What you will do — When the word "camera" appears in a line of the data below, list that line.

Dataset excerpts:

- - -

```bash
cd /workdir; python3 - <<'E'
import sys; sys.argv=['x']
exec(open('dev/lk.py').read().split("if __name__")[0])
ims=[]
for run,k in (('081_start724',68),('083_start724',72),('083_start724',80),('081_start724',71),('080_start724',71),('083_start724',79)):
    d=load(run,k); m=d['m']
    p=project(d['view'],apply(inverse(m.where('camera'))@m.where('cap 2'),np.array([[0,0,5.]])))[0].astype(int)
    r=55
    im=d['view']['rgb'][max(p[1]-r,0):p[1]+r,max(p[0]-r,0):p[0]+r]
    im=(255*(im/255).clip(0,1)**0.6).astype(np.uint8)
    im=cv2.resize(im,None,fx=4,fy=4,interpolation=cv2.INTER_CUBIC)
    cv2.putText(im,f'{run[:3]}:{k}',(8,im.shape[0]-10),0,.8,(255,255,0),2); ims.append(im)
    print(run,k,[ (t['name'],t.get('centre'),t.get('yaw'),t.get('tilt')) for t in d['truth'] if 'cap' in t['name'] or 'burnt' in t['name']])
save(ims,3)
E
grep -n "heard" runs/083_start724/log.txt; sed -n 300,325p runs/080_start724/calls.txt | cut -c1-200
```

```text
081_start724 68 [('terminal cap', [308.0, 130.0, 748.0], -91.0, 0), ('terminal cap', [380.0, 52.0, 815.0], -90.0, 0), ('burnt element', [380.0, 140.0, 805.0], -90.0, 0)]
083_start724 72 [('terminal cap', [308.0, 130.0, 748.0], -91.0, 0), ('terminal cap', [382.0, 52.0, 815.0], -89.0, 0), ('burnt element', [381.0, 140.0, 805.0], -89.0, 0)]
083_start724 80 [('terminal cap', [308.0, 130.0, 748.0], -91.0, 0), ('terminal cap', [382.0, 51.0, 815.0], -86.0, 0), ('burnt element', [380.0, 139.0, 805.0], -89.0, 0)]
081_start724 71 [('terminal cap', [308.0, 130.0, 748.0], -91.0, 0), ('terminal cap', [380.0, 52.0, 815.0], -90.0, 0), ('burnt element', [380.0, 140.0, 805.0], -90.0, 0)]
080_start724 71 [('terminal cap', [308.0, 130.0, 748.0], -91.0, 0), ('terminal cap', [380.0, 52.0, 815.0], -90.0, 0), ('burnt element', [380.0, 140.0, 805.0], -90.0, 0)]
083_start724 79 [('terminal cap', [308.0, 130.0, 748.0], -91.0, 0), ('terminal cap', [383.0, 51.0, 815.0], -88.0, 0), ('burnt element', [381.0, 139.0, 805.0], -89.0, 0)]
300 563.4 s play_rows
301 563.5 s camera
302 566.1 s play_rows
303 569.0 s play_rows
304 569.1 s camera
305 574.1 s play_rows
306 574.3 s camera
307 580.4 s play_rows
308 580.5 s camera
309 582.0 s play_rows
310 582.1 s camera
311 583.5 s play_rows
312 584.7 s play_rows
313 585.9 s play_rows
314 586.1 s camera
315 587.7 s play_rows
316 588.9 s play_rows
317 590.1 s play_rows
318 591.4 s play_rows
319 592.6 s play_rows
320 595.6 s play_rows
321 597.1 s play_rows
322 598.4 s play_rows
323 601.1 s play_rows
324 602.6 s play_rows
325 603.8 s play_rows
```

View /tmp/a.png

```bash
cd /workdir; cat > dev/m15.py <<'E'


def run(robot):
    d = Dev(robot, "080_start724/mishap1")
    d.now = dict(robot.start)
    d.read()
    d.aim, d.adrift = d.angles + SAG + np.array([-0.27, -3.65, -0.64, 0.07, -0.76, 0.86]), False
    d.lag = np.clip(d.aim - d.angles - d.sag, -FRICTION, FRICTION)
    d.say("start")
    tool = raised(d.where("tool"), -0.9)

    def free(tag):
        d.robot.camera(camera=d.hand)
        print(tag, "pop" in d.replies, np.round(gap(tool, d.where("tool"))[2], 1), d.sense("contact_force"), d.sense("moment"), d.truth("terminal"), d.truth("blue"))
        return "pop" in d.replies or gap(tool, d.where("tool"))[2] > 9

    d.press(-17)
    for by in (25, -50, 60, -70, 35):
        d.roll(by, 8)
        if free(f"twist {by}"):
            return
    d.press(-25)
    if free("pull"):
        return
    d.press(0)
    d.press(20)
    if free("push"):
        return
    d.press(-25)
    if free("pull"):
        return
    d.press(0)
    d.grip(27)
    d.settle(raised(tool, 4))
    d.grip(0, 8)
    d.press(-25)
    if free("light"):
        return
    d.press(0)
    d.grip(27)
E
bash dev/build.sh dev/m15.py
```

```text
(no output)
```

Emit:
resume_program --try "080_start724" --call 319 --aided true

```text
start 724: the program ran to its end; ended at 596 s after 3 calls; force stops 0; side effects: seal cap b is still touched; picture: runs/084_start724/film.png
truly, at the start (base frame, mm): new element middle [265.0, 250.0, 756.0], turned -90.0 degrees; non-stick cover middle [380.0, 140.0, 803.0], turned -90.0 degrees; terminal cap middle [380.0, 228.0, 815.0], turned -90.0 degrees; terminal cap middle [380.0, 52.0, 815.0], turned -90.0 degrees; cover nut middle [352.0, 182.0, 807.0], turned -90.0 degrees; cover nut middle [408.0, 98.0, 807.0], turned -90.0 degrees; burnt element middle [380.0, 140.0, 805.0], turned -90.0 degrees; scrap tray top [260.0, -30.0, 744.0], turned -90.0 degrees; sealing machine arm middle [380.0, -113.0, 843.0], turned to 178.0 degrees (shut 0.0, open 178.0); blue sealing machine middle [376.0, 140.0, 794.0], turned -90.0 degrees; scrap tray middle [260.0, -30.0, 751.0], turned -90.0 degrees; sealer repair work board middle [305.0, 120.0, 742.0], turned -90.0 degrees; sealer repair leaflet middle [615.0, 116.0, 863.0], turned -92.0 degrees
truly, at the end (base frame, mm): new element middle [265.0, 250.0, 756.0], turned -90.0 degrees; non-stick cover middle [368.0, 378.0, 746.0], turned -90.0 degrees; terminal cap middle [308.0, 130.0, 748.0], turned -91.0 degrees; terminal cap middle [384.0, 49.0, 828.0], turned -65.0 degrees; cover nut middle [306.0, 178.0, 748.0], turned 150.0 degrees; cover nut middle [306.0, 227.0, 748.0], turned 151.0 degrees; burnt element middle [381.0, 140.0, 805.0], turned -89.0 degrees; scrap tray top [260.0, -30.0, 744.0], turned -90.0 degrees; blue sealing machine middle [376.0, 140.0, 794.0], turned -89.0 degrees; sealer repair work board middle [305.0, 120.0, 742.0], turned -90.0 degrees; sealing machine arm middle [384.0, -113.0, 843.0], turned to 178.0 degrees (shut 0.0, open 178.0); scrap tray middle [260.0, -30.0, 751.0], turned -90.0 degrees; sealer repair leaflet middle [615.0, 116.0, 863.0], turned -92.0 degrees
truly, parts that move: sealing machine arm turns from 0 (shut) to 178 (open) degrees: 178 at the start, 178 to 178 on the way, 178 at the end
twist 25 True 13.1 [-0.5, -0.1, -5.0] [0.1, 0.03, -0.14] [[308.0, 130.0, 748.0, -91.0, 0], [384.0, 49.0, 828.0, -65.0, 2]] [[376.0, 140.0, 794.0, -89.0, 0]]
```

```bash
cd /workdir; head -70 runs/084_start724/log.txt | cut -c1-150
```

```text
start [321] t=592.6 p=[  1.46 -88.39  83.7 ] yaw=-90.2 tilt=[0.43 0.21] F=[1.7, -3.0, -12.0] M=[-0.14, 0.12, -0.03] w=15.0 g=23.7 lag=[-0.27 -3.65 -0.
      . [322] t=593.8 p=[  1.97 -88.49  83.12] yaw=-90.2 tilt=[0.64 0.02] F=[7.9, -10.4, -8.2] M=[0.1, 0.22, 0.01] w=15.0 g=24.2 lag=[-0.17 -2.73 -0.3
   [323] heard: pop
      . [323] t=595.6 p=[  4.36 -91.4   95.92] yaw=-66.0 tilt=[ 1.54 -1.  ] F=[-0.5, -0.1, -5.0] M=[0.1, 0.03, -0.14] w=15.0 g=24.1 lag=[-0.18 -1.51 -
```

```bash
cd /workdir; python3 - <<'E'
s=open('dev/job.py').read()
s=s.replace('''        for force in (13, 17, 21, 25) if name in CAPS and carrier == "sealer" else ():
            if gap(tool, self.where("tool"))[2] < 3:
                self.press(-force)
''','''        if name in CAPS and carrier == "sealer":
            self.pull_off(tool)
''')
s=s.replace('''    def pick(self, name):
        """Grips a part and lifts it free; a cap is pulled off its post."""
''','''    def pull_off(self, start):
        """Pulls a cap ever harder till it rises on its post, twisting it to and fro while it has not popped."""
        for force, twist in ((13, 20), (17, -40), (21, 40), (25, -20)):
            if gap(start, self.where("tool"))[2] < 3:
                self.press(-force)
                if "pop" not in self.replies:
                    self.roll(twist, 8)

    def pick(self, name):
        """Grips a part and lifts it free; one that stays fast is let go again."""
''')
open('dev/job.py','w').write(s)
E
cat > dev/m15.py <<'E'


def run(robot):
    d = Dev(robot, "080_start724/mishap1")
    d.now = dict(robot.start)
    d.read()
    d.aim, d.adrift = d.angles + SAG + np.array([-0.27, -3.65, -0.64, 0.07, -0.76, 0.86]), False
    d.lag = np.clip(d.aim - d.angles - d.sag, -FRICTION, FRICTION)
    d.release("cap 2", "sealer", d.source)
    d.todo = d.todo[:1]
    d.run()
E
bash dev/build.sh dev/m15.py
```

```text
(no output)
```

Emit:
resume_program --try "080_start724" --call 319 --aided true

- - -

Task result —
    p=project(d['view'],apply(inverse(m.where('camera'))@m.where('cap 2'),np.array([[0,0,5.]])))[0].astype(int)
301 563.5 s camera
304 569.1 s camera
306 574.3 s camera
308 580.5 s camera
310 582.1 s camera
314 586.1 s camera
        d.robot.camera(camera=d.hand)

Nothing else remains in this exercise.